Can You Actually Skip Stages In The Breakup Process?
Some people skip certain stages or move through them so quickly they barely register. This is more common if:
- You were already emotionally checked out before the breakup
- The relationship was short or not very serious
- You have a secure attachment style and good emotional regulation skills
- You’ve been through breakups before and know how to process them efficiently
- The relationship was clearly wrong for you and ending it feels like relief
But most people who think they “skipped” stages are actually just suppressing them. The emotions come out eventually, sometimes months or years later. True stage-skipping is rare. Delayed processing is common.
Is It Normal To Regress To Earlier Stages After I Thought I Was Done?
Completely normal. Healing isn’t linear. You can be in acceptance for weeks and then suddenly regress back to emotional mess after seeing them with someone new, or hearing a song that reminds you of them, or hitting an anniversary.
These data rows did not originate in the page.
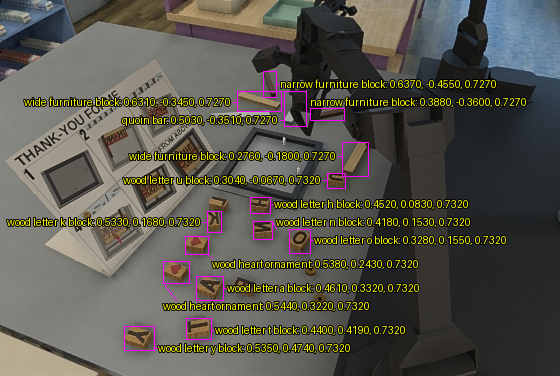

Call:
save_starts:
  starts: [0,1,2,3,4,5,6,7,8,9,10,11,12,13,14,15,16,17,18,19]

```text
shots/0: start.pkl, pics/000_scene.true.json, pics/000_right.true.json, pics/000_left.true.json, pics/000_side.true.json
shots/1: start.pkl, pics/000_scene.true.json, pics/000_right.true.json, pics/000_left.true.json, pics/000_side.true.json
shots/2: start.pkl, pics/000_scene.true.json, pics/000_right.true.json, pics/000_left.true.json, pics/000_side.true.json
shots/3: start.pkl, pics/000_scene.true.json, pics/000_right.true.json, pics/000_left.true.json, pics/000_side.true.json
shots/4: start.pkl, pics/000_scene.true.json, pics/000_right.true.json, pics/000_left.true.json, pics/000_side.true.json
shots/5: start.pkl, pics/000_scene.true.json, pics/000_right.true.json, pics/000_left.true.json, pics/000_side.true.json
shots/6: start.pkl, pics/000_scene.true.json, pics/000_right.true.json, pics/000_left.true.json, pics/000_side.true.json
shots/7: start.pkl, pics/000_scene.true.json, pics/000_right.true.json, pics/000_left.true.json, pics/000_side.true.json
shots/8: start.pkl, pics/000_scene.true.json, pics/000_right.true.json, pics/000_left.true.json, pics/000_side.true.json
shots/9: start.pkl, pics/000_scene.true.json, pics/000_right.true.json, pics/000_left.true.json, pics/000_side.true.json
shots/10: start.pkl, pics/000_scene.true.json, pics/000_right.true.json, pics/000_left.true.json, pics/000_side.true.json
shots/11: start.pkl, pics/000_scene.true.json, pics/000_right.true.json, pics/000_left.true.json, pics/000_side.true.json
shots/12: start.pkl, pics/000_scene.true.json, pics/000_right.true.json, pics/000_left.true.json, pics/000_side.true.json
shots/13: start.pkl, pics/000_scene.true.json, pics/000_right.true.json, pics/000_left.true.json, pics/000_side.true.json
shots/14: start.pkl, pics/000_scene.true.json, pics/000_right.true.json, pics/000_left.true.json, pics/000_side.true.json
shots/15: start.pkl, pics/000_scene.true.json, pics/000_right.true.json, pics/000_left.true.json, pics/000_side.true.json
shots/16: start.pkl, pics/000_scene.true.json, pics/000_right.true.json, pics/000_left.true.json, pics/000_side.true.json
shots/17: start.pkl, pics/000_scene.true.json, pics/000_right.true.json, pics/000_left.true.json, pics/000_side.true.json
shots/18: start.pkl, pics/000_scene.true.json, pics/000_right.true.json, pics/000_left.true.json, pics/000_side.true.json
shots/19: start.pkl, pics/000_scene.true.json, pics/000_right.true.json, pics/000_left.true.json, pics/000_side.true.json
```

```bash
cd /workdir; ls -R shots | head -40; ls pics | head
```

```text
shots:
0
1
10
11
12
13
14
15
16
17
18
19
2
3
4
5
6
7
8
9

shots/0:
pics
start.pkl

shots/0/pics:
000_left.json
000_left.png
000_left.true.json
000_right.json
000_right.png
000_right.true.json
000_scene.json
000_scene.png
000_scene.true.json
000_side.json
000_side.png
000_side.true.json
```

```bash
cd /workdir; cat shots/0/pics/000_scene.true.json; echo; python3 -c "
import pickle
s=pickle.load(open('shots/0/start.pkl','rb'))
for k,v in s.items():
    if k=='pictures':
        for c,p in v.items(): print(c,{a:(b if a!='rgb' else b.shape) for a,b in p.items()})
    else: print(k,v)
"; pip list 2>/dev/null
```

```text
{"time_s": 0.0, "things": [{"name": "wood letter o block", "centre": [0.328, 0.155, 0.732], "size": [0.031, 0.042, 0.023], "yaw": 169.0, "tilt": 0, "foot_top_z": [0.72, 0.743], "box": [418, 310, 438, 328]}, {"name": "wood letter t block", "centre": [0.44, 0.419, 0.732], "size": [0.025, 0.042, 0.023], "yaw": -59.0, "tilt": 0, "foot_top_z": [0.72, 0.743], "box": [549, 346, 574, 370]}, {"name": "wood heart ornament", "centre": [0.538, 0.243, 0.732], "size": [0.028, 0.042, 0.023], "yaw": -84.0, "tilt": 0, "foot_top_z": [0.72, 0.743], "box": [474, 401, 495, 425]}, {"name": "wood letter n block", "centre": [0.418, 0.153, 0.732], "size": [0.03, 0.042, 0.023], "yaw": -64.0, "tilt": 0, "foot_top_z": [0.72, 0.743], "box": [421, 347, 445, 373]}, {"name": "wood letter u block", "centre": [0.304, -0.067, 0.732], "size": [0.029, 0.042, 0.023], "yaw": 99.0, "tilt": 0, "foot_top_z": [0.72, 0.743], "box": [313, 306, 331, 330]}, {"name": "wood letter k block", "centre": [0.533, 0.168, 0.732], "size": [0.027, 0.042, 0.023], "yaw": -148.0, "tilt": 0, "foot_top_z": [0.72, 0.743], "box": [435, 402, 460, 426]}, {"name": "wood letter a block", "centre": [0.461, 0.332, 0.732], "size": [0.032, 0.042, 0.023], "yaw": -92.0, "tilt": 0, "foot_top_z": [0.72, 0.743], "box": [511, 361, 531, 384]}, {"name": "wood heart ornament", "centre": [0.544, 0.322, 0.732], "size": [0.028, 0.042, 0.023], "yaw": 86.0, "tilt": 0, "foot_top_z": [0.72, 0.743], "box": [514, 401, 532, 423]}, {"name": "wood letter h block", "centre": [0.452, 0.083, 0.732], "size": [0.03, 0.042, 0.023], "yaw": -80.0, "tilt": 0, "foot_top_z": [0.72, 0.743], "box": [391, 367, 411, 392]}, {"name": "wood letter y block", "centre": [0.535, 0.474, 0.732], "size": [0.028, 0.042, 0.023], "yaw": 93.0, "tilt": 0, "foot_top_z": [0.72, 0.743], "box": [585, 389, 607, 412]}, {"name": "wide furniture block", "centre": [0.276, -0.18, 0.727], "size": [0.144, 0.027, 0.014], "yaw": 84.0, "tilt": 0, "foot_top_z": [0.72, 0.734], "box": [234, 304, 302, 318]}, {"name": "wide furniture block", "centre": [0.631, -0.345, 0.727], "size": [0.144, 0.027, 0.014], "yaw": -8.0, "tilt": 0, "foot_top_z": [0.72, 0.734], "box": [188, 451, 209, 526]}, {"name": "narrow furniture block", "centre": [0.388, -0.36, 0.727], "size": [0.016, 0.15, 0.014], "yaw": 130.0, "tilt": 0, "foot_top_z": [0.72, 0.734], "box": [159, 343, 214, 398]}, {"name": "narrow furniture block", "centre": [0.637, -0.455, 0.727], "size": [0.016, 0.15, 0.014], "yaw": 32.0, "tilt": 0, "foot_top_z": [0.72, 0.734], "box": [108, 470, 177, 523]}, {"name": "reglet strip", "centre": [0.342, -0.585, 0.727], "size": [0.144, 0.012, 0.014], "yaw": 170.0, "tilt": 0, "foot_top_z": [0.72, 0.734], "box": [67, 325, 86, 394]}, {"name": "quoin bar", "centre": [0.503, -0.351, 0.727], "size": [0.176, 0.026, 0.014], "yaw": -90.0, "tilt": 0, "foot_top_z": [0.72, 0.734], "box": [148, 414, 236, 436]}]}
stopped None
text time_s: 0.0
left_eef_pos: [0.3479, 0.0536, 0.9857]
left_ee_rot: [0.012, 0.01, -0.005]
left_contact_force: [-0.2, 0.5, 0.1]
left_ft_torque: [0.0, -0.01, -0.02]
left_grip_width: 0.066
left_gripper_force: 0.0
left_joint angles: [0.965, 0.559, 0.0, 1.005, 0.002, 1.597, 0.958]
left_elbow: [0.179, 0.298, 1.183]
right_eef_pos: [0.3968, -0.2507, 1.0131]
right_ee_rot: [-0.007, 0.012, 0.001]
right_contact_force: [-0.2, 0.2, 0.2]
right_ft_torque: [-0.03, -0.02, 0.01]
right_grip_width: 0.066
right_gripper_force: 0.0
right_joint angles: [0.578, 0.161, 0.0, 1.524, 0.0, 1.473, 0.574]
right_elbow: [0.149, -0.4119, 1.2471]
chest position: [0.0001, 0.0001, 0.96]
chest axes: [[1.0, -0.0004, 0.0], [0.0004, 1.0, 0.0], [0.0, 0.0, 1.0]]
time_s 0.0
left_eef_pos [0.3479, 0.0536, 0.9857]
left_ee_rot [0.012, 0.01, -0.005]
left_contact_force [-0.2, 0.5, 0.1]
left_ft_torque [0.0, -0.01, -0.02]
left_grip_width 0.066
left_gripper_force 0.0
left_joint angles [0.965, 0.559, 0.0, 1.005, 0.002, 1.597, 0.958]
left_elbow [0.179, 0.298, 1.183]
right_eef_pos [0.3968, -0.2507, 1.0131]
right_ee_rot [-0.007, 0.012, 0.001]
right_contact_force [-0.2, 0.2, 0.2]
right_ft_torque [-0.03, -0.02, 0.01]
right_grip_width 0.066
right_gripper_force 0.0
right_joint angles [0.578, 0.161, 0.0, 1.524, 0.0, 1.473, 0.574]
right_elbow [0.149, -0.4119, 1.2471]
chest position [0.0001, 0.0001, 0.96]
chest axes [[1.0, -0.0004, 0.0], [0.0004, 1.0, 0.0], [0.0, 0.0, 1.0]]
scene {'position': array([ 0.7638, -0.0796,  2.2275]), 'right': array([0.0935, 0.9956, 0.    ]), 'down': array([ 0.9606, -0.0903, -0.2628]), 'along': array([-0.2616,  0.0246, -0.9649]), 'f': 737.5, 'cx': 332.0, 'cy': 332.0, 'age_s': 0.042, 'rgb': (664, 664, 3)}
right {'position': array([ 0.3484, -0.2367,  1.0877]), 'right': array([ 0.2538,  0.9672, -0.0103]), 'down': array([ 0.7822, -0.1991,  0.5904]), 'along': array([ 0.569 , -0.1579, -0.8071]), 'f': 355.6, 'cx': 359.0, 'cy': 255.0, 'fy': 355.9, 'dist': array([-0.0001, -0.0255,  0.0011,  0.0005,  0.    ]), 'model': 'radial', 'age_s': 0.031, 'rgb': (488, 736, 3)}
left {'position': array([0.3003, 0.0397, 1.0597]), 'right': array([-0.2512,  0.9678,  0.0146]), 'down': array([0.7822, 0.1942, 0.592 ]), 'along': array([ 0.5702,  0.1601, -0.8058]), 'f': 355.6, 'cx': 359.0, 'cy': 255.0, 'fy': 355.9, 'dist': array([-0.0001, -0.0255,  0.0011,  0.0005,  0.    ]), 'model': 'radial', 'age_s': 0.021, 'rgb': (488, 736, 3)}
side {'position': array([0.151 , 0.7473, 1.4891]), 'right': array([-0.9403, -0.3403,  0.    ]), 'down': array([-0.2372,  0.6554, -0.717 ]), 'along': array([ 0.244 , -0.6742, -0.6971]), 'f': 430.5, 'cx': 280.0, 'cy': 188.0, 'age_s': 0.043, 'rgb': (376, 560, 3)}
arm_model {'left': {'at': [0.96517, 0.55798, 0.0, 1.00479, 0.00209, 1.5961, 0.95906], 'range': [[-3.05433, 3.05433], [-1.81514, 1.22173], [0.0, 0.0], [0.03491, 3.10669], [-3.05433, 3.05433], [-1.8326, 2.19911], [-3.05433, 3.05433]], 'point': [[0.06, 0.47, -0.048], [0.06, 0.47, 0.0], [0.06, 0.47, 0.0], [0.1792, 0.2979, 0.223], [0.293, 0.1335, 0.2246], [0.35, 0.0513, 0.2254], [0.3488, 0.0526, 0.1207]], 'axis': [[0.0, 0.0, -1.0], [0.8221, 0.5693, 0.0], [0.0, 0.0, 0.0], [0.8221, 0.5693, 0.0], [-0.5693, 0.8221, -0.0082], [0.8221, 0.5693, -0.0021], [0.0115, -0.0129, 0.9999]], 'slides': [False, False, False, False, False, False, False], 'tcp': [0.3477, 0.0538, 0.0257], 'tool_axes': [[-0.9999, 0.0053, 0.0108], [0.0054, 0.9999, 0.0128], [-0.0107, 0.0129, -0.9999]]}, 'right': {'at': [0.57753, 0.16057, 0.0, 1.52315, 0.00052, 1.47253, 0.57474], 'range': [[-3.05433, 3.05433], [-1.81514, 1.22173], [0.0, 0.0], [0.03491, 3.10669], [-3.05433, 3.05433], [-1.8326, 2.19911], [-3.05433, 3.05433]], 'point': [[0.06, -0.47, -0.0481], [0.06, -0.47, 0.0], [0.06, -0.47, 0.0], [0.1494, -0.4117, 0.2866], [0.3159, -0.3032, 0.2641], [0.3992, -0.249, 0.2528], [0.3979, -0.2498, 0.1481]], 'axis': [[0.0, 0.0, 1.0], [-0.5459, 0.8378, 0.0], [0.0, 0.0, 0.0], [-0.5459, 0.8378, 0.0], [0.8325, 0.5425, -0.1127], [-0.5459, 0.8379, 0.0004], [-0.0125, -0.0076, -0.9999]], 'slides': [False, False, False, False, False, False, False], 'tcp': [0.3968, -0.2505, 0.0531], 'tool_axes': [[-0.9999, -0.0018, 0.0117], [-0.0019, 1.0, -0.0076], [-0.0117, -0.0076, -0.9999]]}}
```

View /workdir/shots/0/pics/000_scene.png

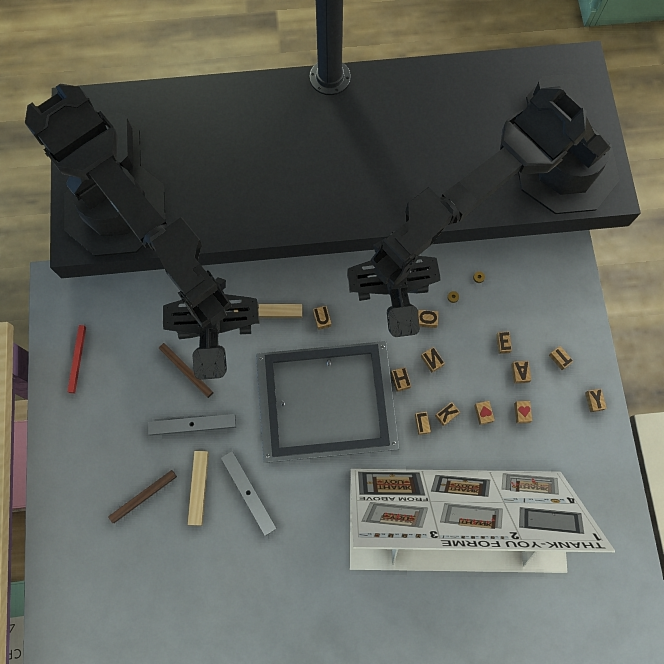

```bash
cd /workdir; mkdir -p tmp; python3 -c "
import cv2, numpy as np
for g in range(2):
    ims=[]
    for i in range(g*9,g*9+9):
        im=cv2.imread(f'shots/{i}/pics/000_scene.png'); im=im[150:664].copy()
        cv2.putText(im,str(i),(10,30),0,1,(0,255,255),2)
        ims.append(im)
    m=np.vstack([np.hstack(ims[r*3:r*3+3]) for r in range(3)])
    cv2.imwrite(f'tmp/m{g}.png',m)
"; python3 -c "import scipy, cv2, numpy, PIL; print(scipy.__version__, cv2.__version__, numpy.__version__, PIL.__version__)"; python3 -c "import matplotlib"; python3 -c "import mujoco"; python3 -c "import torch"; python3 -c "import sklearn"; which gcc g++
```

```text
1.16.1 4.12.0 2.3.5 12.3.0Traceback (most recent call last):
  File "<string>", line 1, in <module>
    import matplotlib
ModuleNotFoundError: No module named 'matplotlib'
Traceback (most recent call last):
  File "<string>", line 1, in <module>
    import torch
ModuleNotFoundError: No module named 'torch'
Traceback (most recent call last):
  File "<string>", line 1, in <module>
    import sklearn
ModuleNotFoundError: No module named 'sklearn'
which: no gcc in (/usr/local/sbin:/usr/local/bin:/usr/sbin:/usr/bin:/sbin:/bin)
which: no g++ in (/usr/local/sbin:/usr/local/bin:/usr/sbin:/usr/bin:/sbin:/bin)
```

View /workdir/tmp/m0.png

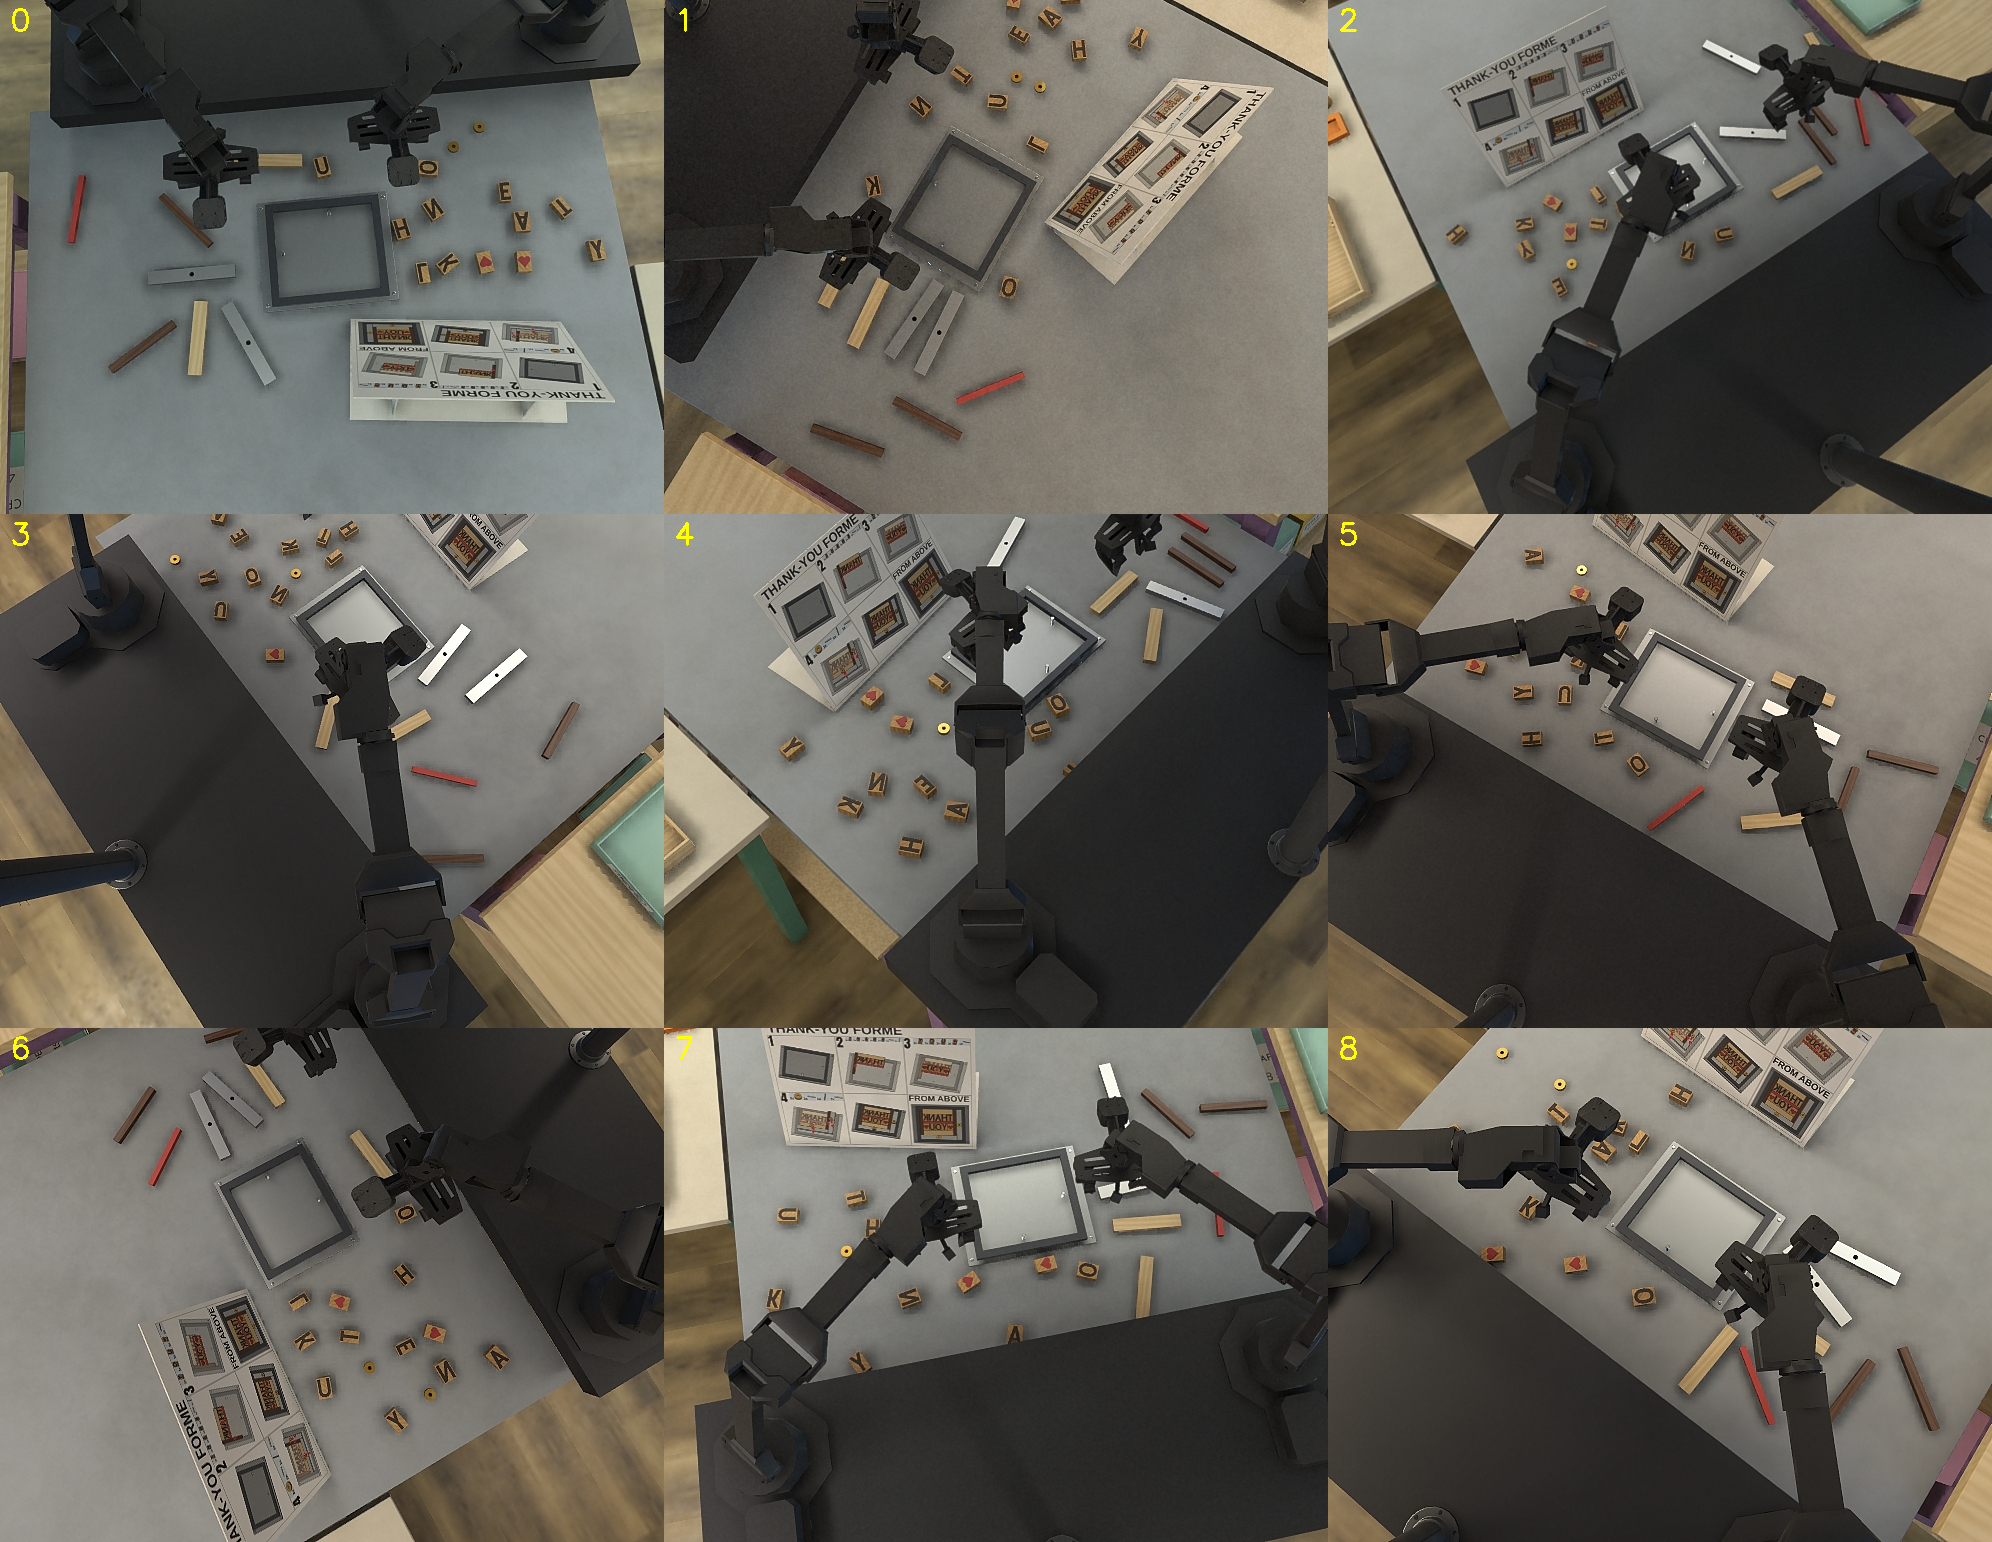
These regressions are usually brief if you’ve actually done the work. You might spend a day crying, but then you bounce back to where you were. Compare this to being stuck in emotional mess for weeks at a time earlier on.
Regressions don’t mean you’ve lost all your progress. They’re just waves of grief passing through. The key is not panicking when they happen and trusting that you’ll stabilize again.
However, if you’re constantly regressing and never maintaining progress, that’s a sign you’re not actually processing — you’re just cycling through surface-level emotions without doing deeper work. That’s when you need outside help.